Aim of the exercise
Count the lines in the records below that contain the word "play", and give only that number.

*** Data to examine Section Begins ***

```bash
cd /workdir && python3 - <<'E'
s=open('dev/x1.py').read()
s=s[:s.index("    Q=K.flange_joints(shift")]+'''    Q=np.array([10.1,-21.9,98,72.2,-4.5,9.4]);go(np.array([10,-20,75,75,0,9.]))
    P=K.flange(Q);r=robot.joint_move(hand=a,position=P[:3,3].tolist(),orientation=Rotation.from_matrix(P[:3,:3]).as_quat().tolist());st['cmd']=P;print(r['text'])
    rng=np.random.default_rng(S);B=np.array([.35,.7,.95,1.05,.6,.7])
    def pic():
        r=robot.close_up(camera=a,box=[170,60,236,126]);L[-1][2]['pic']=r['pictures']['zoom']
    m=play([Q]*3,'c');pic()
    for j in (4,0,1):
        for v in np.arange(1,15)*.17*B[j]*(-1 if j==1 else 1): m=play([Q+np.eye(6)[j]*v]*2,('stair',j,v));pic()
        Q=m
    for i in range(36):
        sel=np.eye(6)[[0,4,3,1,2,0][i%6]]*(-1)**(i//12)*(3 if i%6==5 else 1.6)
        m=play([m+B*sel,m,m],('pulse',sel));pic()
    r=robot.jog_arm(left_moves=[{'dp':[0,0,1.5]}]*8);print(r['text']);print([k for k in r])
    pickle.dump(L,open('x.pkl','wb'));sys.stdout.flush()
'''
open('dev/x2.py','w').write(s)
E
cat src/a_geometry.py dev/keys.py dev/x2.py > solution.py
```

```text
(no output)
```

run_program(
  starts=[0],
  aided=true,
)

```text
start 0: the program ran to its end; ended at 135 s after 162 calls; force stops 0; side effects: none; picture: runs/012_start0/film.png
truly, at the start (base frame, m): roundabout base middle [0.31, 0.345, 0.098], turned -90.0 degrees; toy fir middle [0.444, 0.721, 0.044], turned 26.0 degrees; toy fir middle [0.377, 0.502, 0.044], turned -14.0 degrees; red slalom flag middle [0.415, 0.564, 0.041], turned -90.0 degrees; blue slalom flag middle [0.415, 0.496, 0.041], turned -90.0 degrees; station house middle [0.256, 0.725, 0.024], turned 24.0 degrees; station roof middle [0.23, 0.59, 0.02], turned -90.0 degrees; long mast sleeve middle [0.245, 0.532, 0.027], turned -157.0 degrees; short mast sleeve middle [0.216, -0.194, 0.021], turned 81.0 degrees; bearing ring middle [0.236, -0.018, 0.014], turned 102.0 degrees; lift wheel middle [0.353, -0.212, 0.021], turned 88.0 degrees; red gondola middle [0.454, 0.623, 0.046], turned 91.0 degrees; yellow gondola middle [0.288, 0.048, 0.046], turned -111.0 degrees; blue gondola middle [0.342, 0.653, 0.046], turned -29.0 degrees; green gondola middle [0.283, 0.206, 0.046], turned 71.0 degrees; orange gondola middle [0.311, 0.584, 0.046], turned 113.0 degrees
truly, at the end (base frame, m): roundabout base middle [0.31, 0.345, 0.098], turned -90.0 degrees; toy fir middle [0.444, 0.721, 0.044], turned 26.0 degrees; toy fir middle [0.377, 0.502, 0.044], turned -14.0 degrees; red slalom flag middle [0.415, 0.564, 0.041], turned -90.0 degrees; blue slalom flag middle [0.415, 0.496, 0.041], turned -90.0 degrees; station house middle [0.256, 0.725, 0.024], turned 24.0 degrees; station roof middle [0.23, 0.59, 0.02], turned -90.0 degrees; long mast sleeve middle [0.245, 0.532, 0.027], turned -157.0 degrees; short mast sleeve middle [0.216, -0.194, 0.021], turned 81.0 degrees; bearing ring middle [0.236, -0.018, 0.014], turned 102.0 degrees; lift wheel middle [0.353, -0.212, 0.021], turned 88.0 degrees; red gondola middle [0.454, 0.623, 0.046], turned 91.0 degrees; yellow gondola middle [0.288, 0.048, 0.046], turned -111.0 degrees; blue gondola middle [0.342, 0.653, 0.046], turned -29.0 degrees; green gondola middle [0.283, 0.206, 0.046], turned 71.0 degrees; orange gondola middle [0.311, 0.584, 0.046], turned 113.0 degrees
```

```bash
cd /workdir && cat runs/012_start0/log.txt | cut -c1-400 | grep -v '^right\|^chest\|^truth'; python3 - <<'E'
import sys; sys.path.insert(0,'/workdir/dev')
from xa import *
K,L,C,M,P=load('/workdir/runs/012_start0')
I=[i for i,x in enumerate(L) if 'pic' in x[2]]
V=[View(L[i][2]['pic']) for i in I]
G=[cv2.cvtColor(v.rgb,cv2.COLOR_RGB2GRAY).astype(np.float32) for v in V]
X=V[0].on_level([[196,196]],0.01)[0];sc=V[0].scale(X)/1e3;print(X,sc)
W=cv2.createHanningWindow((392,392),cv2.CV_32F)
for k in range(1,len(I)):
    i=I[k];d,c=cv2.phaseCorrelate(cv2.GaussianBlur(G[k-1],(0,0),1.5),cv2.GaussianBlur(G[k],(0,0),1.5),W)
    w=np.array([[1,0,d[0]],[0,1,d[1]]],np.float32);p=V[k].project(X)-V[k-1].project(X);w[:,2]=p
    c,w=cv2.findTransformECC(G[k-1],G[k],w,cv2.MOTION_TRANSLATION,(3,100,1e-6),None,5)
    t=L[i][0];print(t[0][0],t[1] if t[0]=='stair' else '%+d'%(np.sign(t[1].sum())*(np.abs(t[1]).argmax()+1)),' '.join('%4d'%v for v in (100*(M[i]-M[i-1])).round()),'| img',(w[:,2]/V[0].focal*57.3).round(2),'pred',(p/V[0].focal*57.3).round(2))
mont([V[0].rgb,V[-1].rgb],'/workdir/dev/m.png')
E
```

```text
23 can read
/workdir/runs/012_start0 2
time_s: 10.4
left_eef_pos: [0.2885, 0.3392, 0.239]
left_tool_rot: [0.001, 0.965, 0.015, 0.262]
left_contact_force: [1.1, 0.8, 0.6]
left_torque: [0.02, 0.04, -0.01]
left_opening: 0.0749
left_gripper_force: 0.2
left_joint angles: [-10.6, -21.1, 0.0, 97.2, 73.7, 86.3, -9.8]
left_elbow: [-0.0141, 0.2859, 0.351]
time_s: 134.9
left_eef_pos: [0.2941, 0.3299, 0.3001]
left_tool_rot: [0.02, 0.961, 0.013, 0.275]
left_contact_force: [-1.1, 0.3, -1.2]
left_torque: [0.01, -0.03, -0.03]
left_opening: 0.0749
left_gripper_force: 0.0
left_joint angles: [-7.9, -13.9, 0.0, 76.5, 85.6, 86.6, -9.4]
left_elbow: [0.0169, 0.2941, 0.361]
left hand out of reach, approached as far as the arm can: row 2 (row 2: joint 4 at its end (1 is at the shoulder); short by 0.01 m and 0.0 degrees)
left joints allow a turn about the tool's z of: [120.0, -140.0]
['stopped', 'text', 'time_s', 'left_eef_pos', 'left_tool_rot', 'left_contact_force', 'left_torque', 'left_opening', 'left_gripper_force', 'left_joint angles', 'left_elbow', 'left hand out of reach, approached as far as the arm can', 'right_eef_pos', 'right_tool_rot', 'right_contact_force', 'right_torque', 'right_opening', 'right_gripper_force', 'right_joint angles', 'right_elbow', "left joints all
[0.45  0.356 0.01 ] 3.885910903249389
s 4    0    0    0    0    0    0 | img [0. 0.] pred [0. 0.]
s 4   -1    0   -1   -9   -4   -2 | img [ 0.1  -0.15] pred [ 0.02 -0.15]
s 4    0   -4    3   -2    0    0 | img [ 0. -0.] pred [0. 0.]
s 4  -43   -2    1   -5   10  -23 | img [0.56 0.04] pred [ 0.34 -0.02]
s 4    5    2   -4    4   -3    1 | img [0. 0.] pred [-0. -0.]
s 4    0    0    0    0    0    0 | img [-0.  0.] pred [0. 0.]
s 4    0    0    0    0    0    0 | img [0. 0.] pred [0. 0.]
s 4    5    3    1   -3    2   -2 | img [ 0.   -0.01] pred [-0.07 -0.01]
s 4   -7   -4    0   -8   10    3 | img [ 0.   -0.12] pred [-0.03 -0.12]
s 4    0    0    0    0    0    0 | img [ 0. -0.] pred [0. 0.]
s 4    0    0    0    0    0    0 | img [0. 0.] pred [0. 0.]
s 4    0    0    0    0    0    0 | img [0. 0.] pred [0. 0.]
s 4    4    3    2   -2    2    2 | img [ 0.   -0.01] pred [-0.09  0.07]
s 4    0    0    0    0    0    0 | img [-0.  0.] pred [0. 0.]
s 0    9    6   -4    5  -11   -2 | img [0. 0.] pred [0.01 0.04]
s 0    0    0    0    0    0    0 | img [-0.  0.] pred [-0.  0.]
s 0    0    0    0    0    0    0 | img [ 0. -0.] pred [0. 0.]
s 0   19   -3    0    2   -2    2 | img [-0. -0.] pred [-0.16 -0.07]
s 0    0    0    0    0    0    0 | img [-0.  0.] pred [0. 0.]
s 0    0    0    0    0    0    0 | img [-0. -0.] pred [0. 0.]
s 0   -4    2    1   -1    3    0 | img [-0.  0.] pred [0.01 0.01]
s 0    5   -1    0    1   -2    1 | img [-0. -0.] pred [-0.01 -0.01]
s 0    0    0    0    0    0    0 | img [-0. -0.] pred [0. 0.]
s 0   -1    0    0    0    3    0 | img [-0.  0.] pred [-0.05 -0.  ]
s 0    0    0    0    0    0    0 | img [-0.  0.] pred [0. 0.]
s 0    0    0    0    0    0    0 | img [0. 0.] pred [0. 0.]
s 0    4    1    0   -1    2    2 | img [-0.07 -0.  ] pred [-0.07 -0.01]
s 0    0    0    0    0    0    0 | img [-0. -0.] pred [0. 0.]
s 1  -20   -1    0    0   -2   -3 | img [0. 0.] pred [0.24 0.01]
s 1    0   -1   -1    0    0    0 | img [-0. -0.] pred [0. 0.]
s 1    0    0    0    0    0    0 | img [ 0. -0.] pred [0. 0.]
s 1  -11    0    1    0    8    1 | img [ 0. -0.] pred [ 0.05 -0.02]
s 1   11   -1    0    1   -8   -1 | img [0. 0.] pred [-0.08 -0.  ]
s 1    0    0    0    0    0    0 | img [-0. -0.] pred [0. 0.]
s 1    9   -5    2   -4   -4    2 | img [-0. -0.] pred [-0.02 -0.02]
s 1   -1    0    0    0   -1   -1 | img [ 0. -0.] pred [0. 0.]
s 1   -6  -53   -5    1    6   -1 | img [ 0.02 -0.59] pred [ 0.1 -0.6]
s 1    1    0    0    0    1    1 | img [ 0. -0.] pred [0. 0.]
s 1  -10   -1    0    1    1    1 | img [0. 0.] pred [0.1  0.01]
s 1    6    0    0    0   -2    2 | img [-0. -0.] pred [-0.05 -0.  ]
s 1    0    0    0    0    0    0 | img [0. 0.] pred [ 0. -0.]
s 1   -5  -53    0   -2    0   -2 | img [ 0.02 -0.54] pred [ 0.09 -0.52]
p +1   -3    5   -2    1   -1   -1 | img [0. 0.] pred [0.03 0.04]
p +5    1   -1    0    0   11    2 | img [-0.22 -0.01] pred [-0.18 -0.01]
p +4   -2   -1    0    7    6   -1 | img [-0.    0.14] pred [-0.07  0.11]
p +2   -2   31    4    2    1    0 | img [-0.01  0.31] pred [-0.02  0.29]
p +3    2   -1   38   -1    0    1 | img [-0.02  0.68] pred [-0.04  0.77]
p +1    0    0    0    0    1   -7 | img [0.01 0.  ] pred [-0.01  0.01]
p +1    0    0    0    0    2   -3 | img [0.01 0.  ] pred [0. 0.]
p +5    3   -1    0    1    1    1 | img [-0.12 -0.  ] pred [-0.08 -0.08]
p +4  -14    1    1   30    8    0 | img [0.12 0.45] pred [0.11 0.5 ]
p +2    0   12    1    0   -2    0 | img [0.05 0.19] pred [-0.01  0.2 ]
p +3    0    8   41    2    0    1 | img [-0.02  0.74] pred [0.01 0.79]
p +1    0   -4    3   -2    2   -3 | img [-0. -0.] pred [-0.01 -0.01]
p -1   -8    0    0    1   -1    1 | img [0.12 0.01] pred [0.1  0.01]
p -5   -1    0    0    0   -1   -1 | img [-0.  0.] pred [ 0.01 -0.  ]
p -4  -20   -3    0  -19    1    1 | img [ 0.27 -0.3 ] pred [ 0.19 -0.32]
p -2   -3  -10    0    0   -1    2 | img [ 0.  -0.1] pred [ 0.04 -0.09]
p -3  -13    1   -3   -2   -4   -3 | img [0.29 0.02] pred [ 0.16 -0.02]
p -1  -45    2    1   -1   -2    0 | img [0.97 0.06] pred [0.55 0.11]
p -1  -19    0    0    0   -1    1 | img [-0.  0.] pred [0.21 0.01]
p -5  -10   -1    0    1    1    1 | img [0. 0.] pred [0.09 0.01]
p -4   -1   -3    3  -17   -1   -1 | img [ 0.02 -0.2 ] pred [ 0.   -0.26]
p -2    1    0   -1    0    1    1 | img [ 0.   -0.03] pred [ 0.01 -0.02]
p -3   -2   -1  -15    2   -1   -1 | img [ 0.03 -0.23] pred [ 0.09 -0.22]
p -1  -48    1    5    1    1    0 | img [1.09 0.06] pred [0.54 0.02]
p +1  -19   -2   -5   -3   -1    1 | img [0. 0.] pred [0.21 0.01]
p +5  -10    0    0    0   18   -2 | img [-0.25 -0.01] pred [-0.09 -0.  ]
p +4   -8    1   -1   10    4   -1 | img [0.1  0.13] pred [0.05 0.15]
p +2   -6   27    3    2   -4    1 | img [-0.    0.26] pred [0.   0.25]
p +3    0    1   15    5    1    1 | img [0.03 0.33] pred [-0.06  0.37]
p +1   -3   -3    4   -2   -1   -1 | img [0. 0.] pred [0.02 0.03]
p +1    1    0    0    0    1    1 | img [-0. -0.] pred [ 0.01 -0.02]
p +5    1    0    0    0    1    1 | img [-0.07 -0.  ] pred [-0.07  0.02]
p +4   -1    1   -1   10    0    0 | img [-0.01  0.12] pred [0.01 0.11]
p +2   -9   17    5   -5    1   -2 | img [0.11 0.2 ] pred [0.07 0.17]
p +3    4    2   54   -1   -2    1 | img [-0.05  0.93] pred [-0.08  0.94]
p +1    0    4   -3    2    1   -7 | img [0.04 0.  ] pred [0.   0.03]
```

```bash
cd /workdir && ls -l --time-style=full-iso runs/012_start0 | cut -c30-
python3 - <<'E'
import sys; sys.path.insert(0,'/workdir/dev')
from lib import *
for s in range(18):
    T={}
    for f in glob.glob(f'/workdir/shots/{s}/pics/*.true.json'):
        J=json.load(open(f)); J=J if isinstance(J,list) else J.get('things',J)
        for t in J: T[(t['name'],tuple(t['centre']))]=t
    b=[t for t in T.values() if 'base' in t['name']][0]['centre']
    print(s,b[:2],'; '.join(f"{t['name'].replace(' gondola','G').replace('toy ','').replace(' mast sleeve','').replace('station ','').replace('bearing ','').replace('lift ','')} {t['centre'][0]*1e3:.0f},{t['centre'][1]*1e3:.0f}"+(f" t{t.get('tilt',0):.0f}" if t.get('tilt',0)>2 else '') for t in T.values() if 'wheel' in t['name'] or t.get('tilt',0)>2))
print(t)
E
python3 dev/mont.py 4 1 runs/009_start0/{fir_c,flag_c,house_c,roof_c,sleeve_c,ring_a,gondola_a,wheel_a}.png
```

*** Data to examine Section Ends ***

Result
3